Even though released in the summer, “Hiraeth” feels like the perfect winter morning full-album listening – like the portuguese “saudade”, the welsh title conveys to the feeling of “longing”, “yearning” and “homesickness” – the world wanting to go home.
Birch and Nowacka’s former collaboration happened in the Ephemeral Festival, an experimental music festival in Warsaw, Poland, and later in Kraków, at the Unsound festival, in a performance that would make way to what would be their first album as a duo, “Languoria”. But while “Languoria” feels beyond space confinements, something that could be here and there at the same time, “Hiraeth” happens in a place of belonging, a place that I long for and belong to.
In a desire to flee from screens and modernity’s demands, the two meet in Sokołowsko, a southern polish village home to a sanatorium said to have been inspiration to The Magic Mountain by Thomas Mann, and began weaving voices, zithers, guitars with birds, water and trees, recording directly from the fields on a Nagra Tape Machine.
This is a space of kinship and communion beyond the realm of everyday concrete life – a sacred interconnectedness that perdures despite all distractions, a treasure out there, right here, not even hidden. “Hiraeth” is vulnerable yet extremely present and devoted.

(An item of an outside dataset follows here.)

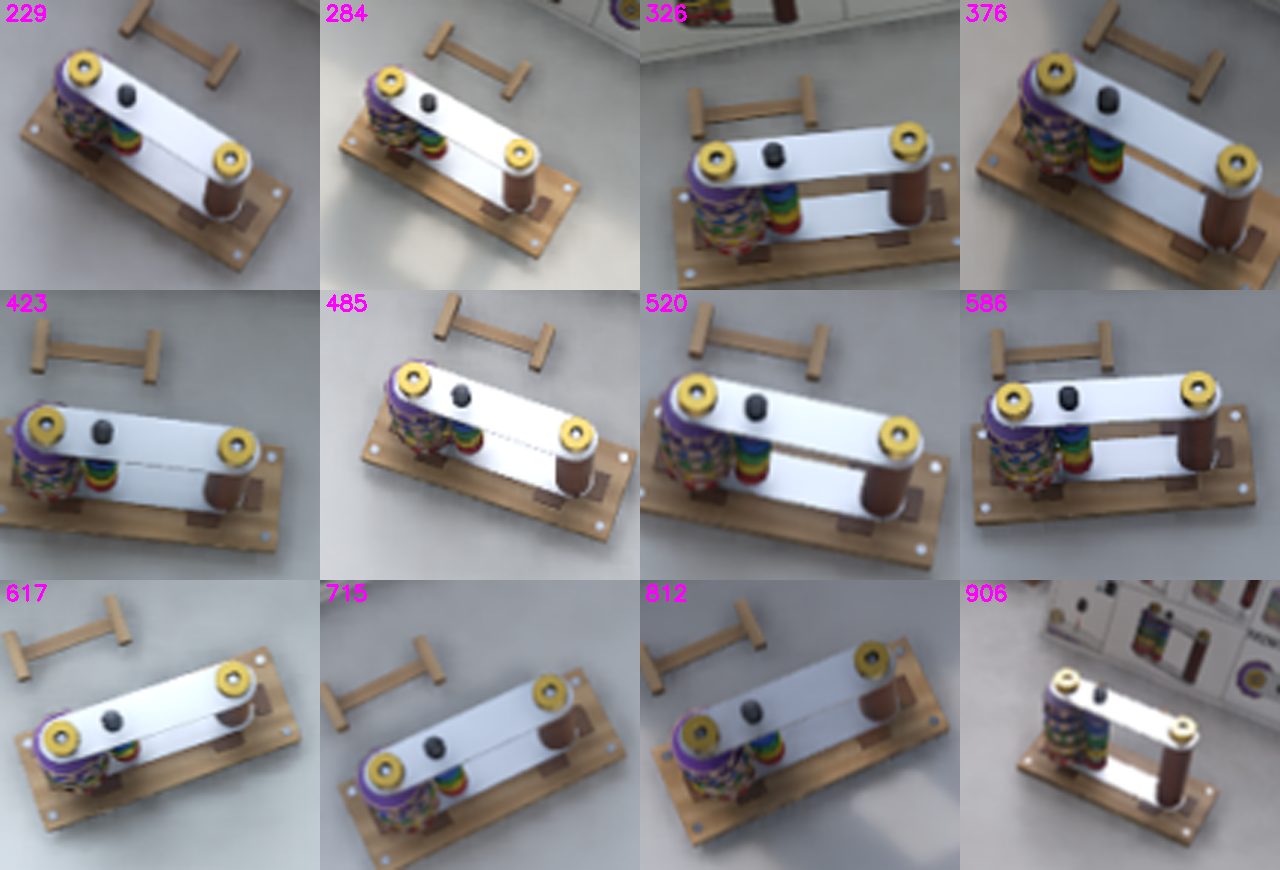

We enter in a “Rabbit’s Hole”, inducing a travel into this othered dimension – the rewinded strings take us through into delicate plucked guitars and zithers. We could speak of imagined landscapes or a valley of dreams, but it feels rather like a return to a deeper reality, the “Heart of a Waterfall”. A stillness in movement and natural change, slowly being with the surrounding spirits of the sun, the water, the ground.
In “Nøkken” (Danish word for “key”), voices are breezes swirling with the light, ascending, descending, enchanting yet reassuring, like sirens of the valleys. This is a music that flows with an adoration of the simple things than carry profound meanings – sitting on a rock, gazing at the horizon, singing with a friend, listening to the wind – it’s a full cycle from sunrise to sunset. “Collecting eyes”, the longest track in the album, offers a meditative space with field-recordings and bell-like ethereal notes from a vibraphone, a hypnotic alternating pair of strings layered with chanting breaths. With “Departura” we’re left with the distinguishable tone of electronics, tying all of the elements together and giving it a proper farewell.
Going out, breathing in – outdoors music making feels necessary and “Hiraeth” is a vessel to this space between time, where one is indeed one with what surrounds and time becomes vibration and sound. Truly healing for the soul.